Hush: What kind of acoustic control is needed in SEN-friendly classrooms?

  • 16 Oct 2023

Schools are usually very busy places, so it is inevitable that they are also likely to be noisy at times. But how do we make sure the noise levels inside teaching spaces and communal areas where large numbers of children will gather are not detrimental to any child’s learning and development? Hush Acoustics explains…

The key is to ensure internal spaces – particularly classrooms – are designed in a way that minimises the risk of sound reverberation. This is the problem of sound waves generated through normal activities such as speech bouncing off hard surfaces back into the room, rather than being absorbed in softer materials like fabric curtains.

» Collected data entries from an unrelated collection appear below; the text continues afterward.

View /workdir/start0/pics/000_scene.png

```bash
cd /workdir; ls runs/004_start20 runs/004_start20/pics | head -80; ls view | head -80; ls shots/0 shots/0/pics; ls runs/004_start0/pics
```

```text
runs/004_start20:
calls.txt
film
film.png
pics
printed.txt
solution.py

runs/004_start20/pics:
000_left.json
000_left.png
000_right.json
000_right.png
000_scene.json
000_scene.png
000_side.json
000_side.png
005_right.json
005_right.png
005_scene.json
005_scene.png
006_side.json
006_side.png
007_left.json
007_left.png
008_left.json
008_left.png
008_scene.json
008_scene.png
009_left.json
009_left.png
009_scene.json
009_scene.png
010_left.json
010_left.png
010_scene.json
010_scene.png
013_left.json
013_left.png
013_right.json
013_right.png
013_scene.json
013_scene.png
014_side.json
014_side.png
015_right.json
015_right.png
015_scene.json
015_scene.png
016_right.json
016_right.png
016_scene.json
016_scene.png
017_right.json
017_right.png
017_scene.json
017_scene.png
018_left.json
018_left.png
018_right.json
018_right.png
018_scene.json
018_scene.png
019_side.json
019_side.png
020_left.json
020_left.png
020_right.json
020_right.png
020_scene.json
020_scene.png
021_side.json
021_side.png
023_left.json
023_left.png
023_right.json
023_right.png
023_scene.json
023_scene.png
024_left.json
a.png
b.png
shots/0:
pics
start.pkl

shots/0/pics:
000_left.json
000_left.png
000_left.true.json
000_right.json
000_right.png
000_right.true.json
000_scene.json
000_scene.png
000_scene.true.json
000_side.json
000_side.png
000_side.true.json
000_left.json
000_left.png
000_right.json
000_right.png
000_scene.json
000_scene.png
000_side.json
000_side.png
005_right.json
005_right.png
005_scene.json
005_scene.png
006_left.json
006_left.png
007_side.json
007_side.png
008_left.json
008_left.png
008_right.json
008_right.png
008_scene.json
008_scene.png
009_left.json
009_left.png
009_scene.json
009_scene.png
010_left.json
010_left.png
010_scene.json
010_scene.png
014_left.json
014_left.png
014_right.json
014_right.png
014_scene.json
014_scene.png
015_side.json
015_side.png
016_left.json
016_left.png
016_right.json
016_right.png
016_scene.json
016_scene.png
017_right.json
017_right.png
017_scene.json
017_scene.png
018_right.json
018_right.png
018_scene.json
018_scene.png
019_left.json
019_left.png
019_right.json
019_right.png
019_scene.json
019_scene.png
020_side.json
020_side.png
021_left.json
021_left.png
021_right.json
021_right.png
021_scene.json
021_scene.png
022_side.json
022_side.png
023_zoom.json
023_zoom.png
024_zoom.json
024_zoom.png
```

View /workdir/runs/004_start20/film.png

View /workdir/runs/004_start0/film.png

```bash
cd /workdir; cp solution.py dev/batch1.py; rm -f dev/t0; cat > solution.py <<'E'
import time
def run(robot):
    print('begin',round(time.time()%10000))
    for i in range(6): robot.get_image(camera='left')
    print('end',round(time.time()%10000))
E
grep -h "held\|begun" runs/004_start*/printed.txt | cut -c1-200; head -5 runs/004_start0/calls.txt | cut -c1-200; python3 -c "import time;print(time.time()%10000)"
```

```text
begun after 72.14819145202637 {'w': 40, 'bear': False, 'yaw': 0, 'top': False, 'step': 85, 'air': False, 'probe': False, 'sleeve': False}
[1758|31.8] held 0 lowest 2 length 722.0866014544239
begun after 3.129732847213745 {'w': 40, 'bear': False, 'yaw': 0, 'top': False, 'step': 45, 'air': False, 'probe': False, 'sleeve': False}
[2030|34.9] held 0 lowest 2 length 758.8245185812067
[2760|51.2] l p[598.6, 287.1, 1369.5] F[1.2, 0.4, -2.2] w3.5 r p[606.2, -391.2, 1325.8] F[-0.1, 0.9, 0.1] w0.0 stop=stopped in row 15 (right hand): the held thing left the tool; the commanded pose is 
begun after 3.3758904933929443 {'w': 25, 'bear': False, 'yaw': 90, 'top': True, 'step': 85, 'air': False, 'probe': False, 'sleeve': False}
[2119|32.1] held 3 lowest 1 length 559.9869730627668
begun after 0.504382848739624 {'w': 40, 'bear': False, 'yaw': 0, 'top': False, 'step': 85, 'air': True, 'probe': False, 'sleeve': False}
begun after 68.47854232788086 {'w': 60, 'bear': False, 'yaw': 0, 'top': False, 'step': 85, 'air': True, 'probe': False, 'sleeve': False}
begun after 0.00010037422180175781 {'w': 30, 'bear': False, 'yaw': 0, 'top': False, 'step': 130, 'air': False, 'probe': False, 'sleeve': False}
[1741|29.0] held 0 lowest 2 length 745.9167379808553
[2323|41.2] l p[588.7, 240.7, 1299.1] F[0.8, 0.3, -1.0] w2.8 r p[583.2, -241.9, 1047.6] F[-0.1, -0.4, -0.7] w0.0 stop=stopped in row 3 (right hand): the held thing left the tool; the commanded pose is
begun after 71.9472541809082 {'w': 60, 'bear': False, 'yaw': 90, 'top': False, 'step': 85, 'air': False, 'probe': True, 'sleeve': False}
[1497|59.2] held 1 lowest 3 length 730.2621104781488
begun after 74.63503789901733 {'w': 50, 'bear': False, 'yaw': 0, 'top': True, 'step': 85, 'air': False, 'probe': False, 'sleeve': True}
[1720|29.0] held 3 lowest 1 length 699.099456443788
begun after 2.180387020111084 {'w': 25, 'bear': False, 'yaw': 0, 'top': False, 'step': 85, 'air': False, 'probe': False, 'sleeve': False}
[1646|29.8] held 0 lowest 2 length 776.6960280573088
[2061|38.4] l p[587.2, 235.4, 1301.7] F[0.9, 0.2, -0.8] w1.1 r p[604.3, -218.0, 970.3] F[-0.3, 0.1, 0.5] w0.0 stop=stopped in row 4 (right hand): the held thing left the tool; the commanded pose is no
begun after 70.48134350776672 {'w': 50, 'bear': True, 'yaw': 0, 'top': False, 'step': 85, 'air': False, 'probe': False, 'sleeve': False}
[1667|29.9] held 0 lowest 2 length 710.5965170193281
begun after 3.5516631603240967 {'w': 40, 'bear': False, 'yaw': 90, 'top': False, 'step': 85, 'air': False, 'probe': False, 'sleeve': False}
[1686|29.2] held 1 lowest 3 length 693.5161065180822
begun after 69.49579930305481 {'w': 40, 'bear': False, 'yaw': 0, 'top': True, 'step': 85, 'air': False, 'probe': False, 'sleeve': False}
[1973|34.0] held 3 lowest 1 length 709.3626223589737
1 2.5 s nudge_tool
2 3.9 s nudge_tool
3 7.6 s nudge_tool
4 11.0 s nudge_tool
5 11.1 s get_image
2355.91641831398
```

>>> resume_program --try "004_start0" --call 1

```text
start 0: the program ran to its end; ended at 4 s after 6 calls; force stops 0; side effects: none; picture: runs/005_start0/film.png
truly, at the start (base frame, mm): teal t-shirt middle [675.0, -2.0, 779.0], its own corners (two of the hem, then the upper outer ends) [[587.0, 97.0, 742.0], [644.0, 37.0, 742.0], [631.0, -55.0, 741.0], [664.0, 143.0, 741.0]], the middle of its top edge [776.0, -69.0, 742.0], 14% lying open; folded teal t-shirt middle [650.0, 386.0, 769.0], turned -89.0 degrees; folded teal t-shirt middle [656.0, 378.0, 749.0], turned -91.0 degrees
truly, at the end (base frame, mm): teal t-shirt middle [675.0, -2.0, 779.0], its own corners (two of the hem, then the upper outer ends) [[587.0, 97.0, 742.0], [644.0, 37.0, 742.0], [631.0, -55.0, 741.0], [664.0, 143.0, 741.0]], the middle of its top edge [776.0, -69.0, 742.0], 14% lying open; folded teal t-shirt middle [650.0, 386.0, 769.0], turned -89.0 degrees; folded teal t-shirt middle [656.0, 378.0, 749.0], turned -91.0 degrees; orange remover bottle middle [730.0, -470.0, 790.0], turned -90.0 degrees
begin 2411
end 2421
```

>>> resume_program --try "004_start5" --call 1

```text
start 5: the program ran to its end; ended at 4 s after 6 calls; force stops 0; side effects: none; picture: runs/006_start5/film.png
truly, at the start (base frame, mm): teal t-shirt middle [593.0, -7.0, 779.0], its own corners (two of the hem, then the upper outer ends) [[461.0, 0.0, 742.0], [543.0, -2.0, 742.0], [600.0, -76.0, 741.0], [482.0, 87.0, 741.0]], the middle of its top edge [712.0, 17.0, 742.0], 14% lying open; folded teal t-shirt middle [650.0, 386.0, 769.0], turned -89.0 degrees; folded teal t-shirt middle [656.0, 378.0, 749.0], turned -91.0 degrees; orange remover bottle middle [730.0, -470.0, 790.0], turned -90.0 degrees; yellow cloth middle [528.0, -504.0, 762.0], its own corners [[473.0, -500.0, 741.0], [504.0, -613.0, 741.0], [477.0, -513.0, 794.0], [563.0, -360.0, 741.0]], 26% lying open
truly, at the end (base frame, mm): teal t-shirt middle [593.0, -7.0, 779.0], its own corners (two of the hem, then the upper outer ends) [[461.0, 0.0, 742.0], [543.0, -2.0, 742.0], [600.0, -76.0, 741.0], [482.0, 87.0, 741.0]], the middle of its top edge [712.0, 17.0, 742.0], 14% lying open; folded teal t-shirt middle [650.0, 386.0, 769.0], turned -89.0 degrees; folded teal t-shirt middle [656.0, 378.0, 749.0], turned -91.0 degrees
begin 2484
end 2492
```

Reverberation is an issue in classrooms because they are usually fitted-out and decorated using many hard materials to maximise durability – plastered walls and ceilings, wooden floors and often large windows and doors. It is an issue for all children, but particularly for some students with SEN (special educational needs) who may be more susceptible to the effects of noise. 

Given that SEN students are routinely taught in classes alongside students who would be regarded as not having any special needs, the default position when considering school design must, therefore, be to implement a high performing acoustic control solution to maximise inclusivity. From a legislative perspective, this is important for schools to fulfil their duties under the Equality Act 2010, which requires schools to anticipate the needs of deaf and other disabled children as current and potential future users of the school. 

At the heart of a high performing acoustic design for classrooms and other spaces will be sound absorber panels, which are strategically positioned on the walls and ceilings of affected rooms.

What are the effects of poor classroom acoustics?

Good acoustic design is needed in schools given the overwhelming evidence we see in studies from around the world showing the ill-effects of excessive noise. The danger is so significant that the World Health Organization (WHO) declares that ‘children exposed to continuous disruptive noise can experience poorer reading ability, memory and academic performance’.


There are a number of reasons why this is the case, but it stems from the fact that noise makes some children become disengaged with the learning process when they can’t hear what’s being said by teachers. Noise interferes with children’s ability to process language, it impairs concentration, reduces speech intelligibility and it increases incidences of ‘dysfunctional behaviour’. And its effects extend beyond the classroom, with studies showing that noisy conditions result in children having elevated blood pressure, increased stress levels and disrupted sleep patterns.

Why does noise effect SEN students more?

SEN students may be affected by numerous conditions including visual or permanent hearing impairment, speech, language and communication difficulties or an autistic spectrum disorder (ASD). Of particular importance is to consider design for children with an ASD, whose needs can be particularly complex, and noise can affect them significantly given the potential for ‘sensory overload’. 

This results from difficulty processing everyday sensory information through sight, sound, smell, taste and touch – with a common issue for students with ASD having difficulty with auditory processing. Hence why substantial international research supports the view that creating the right acoustic conditions inside schools is extremely beneficial to ASD students. 

What are the acoustic standards for classrooms?

The key design guidance underpinning acoustic standards in schools is BB93 (Building Bulletin 93). It sets out minimum acoustic performance standards of school buildings with guidance on how to comply with relevant sections within the Building Regulations. 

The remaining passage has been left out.